Anthropic's Natural Language Autoencoders are not mind-reading. They are a new interpretability instrument for translating internal model states into text.
Petko D. Petkovon a break from CISO duties, building cbk.ai

Anthropic just released work on Natural Language Autoencoders, a way of turning Claude's internal activation states into readable text.

The headline is that Claude's thoughts can now be read. It is not Claude confessing what it really thinks. It is a trained translator of sorts. The system takes an activation, turns it into a natural language explanation, then checks whether that explanation can reconstruct the original activation.

Activation, explanation, reconstructed activation. If the reconstruction works, the explanation probably captured something real.

Anthropic reports that these explanations can surface internal content the model did not say out loud like planned rhymes, task strategies, training-data associations, evaluation awareness, and even hidden motivations in intentionally misaligned models, which is pretty impressive if true.

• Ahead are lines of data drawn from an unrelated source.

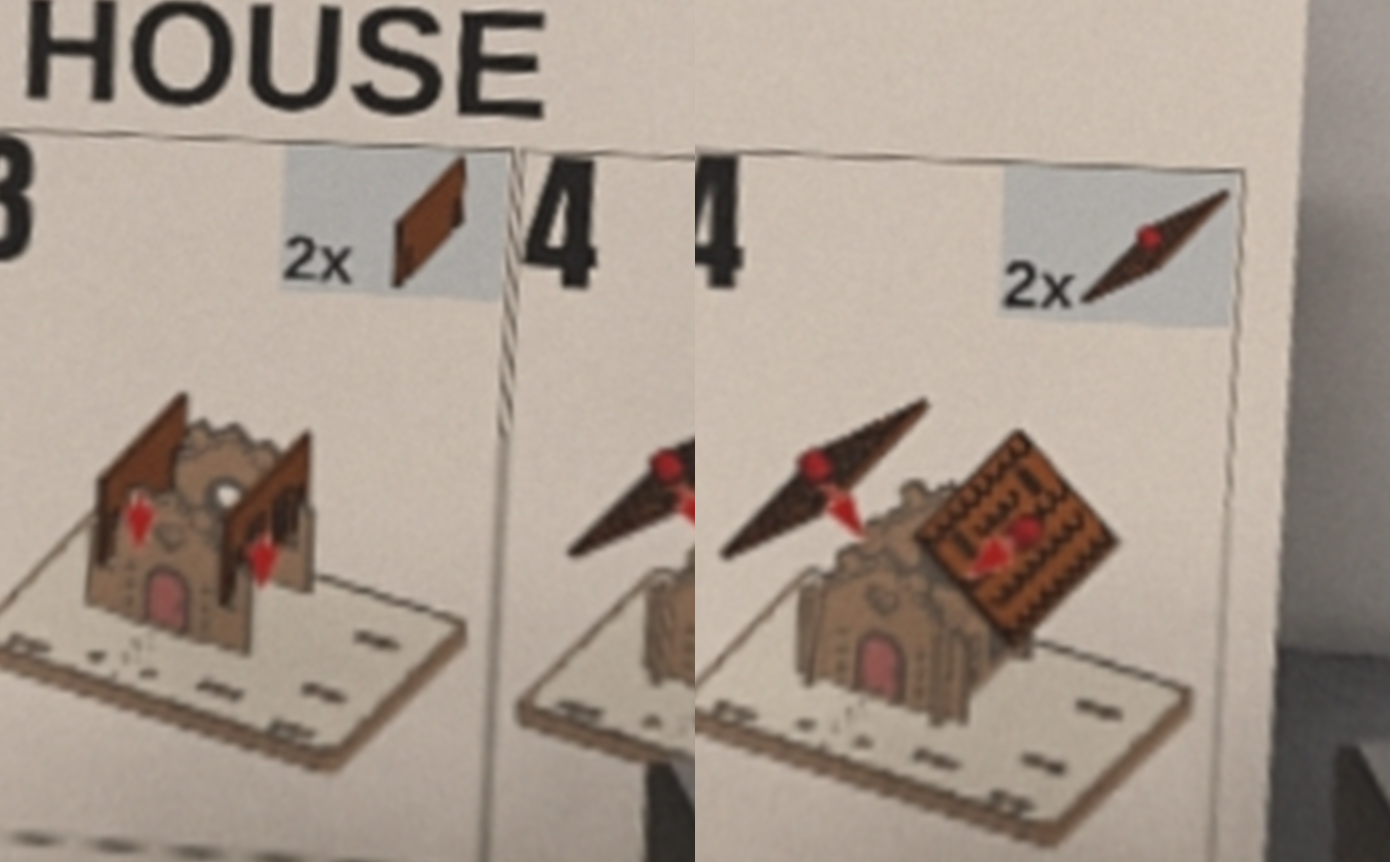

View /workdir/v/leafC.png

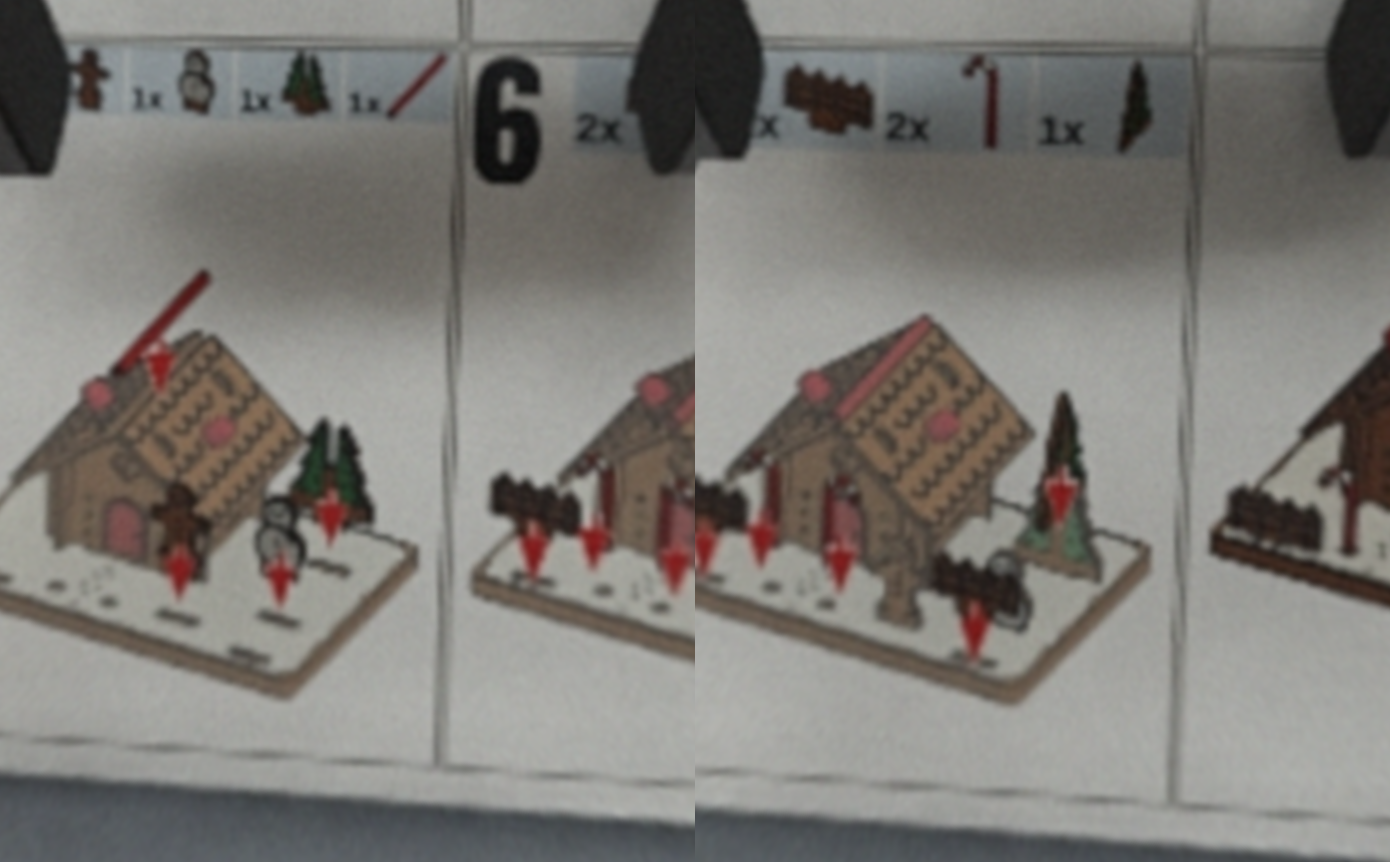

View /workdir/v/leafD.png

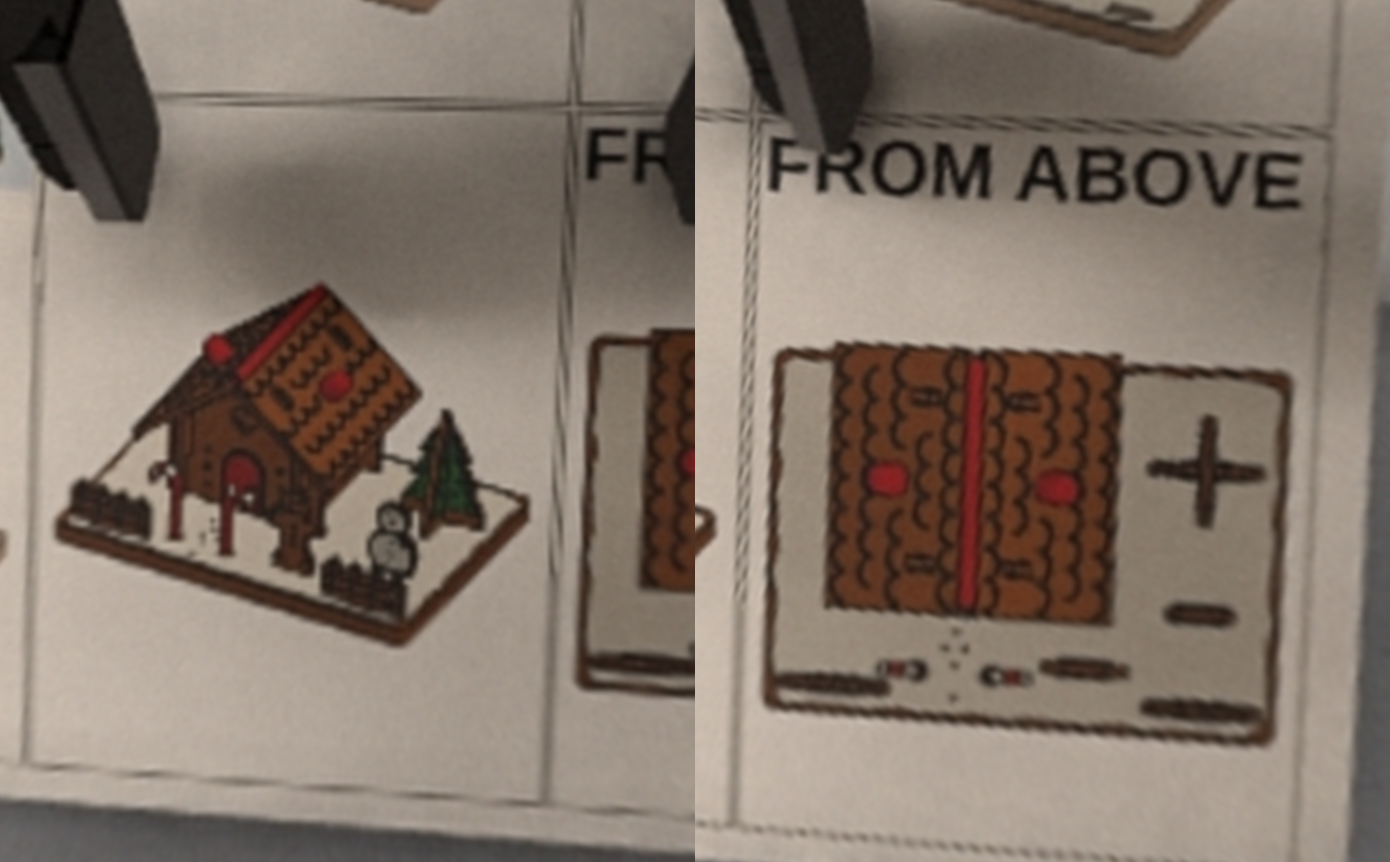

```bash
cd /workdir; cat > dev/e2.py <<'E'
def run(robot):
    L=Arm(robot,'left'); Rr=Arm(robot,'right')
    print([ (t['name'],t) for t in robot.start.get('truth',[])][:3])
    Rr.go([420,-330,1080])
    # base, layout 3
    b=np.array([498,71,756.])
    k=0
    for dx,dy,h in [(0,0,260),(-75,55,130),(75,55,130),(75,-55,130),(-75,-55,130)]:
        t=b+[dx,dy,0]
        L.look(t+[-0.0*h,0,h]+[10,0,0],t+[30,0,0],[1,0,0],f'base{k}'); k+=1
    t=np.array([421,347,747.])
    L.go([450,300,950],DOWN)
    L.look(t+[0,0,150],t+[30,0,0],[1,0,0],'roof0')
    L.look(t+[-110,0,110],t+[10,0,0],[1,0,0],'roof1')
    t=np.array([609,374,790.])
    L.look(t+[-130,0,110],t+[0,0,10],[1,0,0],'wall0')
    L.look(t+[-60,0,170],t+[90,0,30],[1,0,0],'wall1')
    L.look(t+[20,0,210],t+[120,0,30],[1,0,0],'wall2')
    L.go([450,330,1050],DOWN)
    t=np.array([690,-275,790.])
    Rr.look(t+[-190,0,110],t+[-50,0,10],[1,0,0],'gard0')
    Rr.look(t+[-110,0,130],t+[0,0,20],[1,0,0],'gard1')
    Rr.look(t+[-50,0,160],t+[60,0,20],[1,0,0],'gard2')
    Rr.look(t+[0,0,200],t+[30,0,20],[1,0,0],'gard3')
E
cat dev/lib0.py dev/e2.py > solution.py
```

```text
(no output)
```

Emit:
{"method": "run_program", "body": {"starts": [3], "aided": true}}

But this is not mind-reading. It is more like an MRI for LLMs with captions.

The captions can be wrong! Anthropic says so directly. NLAs can hallucinate and need corroboration. Though generated captions do not seem to collapse into nonsense. They are coherent, relevant, and useful.

Perhaps, this tells us that model internals are not just numerical mush. They appear to contain some structural representation. But just because it happens it does not mean it is truthful. The text can be considered an evidence, but not a confession.

The technology might be moving from hand-labeling to building translators for model cognition, which will make audits more scalable. That could be a significant step forward for AI safety but also fine-tuning and alignment. Though, it all depends on how reliable the decoder is and whether the claims can be verified.